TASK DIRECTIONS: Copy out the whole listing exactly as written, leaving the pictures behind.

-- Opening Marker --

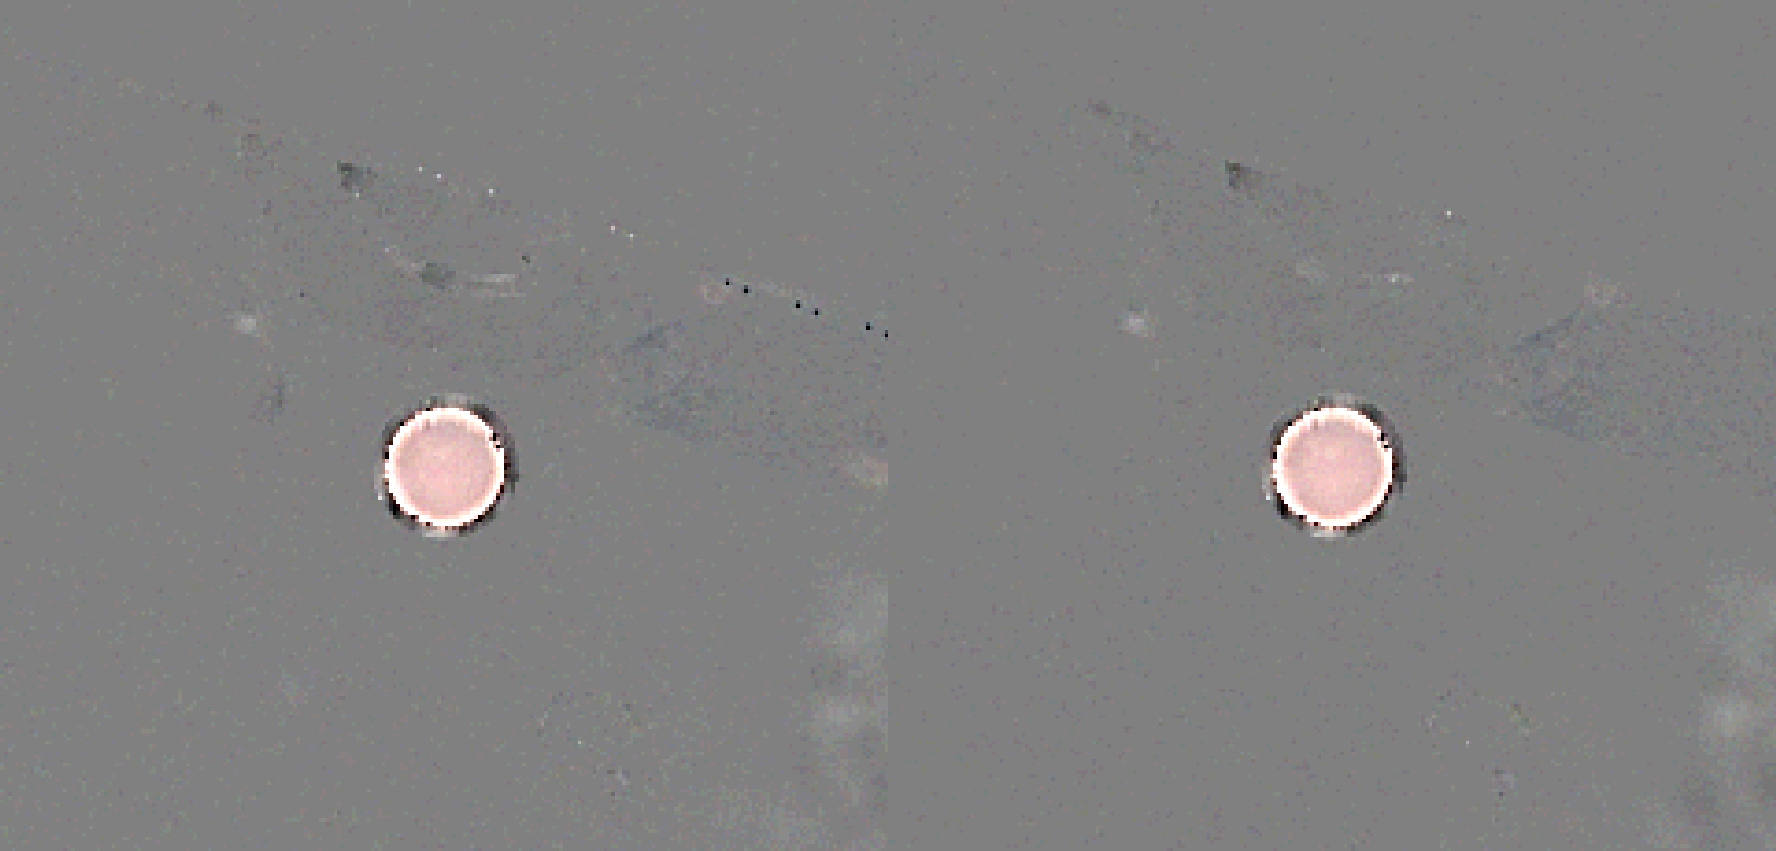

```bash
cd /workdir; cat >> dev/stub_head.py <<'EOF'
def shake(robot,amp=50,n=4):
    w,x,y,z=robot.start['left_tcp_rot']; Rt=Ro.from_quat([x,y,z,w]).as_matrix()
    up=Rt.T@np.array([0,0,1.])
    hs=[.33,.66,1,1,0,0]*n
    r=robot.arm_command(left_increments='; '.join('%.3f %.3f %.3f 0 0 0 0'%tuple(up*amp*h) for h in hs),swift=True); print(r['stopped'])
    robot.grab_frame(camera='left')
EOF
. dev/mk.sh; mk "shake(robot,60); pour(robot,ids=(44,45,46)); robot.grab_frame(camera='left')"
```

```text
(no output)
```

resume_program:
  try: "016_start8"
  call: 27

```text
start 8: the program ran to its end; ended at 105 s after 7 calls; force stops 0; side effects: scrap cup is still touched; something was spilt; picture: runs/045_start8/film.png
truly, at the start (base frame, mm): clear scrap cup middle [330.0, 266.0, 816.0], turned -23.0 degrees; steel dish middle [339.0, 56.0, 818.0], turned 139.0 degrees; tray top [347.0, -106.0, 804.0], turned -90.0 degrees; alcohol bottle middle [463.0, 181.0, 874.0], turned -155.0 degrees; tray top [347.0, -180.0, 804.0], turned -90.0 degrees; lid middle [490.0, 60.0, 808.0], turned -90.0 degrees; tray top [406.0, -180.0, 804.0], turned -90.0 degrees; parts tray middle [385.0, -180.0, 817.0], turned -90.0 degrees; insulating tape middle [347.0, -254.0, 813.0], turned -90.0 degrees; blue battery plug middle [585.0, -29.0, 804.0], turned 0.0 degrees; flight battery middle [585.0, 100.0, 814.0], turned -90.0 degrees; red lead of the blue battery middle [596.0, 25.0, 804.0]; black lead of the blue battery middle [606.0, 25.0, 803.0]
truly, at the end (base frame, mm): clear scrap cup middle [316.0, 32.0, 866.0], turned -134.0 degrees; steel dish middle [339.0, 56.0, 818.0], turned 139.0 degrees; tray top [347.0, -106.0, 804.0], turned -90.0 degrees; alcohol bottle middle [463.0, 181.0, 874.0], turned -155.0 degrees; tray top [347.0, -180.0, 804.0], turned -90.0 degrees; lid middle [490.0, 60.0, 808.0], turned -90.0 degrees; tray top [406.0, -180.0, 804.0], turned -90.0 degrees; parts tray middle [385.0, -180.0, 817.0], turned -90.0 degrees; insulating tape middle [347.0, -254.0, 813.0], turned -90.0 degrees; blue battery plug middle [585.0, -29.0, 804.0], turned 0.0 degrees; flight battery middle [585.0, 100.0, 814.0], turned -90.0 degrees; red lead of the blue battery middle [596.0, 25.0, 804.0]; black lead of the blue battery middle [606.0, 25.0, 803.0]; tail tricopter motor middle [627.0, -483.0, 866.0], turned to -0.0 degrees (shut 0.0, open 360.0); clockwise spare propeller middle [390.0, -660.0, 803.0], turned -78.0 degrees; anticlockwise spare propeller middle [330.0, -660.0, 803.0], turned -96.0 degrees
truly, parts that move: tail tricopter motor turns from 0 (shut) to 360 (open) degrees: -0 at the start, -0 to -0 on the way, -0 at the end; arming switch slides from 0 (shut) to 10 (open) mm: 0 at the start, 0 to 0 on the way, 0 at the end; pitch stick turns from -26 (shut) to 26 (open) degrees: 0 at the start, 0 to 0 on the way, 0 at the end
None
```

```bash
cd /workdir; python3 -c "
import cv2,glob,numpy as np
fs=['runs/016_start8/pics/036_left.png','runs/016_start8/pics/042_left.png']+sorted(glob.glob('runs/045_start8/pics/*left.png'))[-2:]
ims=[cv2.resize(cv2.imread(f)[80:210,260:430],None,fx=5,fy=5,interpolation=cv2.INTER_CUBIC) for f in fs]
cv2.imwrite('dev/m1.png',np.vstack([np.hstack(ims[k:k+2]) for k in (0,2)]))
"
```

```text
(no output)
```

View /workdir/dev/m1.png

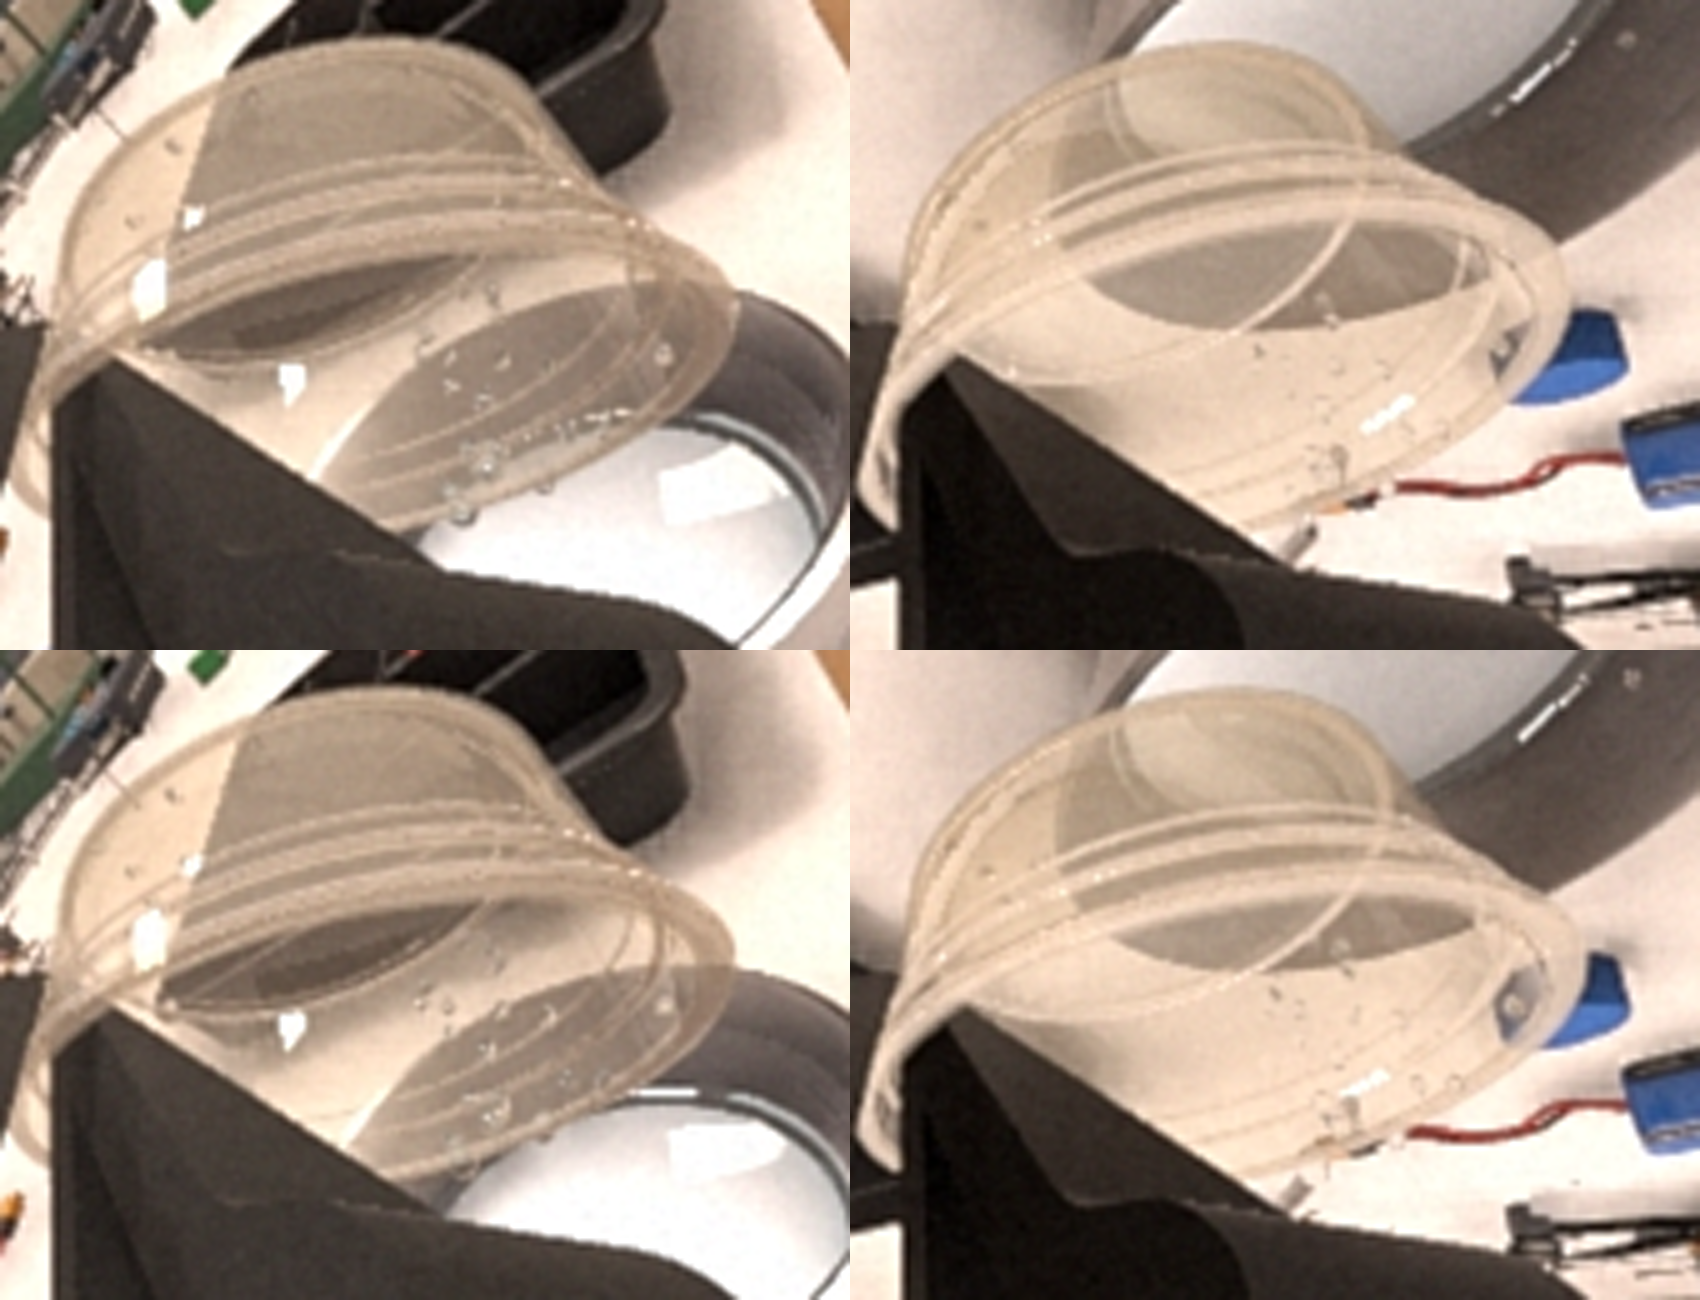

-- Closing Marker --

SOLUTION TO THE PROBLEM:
```bash
cd /workdir; cat >> dev/stub_head.py <<'EOF'
def shake(robot,amp=50,n=4):
    w,x,y,z=robot.start['left_tcp_rot']; Rt=Ro.from_quat([x,y,z,w]).as_matrix()
    up=Rt.T@np.array([0,0,1.])
    hs=[.33,.66,1,1,0,0]*n
    r=robot.arm_command(left_increments='; '.join('%.3f %.3f %.3f 0 0 0 0'%tuple(up*amp*h) for h in hs),swift=True); print(r['stopped'])
    robot.grab_frame(camera='left')
EOF
. dev/mk.sh; mk "shake(robot,60); pour(robot,ids=(44,45,46)); robot.grab_frame(camera='left')"
```

```text
(no output)
```

resume_program:
  try: "016_start8"
  call: 27

```text
start 8: the program ran to its end; ended at 105 s after 7 calls; force stops 0; side effects: scrap cup is still touched; something was spilt; picture: runs/045_start8/film.png
truly, at the start (base frame, mm): clear scrap cup middle [330.0, 266.0, 816.0], turned -23.0 degrees; steel dish middle [339.0, 56.0, 818.0], turned 139.0 degrees; tray top [347.0, -106.0, 804.0], turned -90.0 degrees; alcohol bottle middle [463.0, 181.0, 874.0], turned -155.0 degrees; tray top [347.0, -180.0, 804.0], turned -90.0 degrees; lid middle [490.0, 60.0, 808.0], turned -90.0 degrees; tray top [406.0, -180.0, 804.0], turned -90.0 degrees; parts tray middle [385.0, -180.0, 817.0], turned -90.0 degrees; insulating tape middle [347.0, -254.0, 813.0], turned -90.0 degrees; blue battery plug middle [585.0, -29.0, 804.0], turned 0.0 degrees; flight battery middle [585.0, 100.0, 814.0], turned -90.0 degrees; red lead of the blue battery middle [596.0, 25.0, 804.0]; black lead of the blue battery middle [606.0, 25.0, 803.0]
truly, at the end (base frame, mm): clear scrap cup middle [316.0, 32.0, 866.0], turned -134.0 degrees; steel dish middle [339.0, 56.0, 818.0], turned 139.0 degrees; tray top [347.0, -106.0, 804.0], turned -90.0 degrees; alcohol bottle middle [463.0, 181.0, 874.0], turned -155.0 degrees; tray top [347.0, -180.0, 804.0], turned -90.0 degrees; lid middle [490.0, 60.0, 808.0], turned -90.0 degrees; tray top [406.0, -180.0, 804.0], turned -90.0 degrees; parts tray middle [385.0, -180.0, 817.0], turned -90.0 degrees; insulating tape middle [347.0, -254.0, 813.0], turned -90.0 degrees; blue battery plug middle [585.0, -29.0, 804.0], turned 0.0 degrees; flight battery middle [585.0, 100.0, 814.0], turned -90.0 degrees; red lead of the blue battery middle [596.0, 25.0, 804.0]; black lead of the blue battery middle [606.0, 25.0, 803.0]; tail tricopter motor middle [627.0, -483.0, 866.0], turned to -0.0 degrees (shut 0.0, open 360.0); clockwise spare propeller middle [390.0, -660.0, 803.0], turned -78.0 degrees; anticlockwise spare propeller middle [330.0, -660.0, 803.0], turned -96.0 degrees
truly, parts that move: tail tricopter motor turns from 0 (shut) to 360 (open) degrees: -0 at the start, -0 to -0 on the way, -0 at the end; arming switch slides from 0 (shut) to 10 (open) mm: 0 at the start, 0 to 0 on the way, 0 at the end; pitch stick turns from -26 (shut) to 26 (open) degrees: 0 at the start, 0 to 0 on the way, 0 at the end
None
```

```bash
cd /workdir; python3 -c "
import cv2,glob,numpy as np
fs=['runs/016_start8/pics/036_left.png','runs/016_start8/pics/042_left.png']+sorted(glob.glob('runs/045_start8/pics/*left.png'))[-2:]
ims=[cv2.resize(cv2.imread(f)[80:210,260:430],None,fx=5,fy=5,interpolation=cv2.INTER_CUBIC) for f in fs]
cv2.imwrite('dev/m1.png',np.vstack([np.hstack(ims[k:k+2]) for k in (0,2)]))
"
```

```text
(no output)
```

View /workdir/dev/m1.png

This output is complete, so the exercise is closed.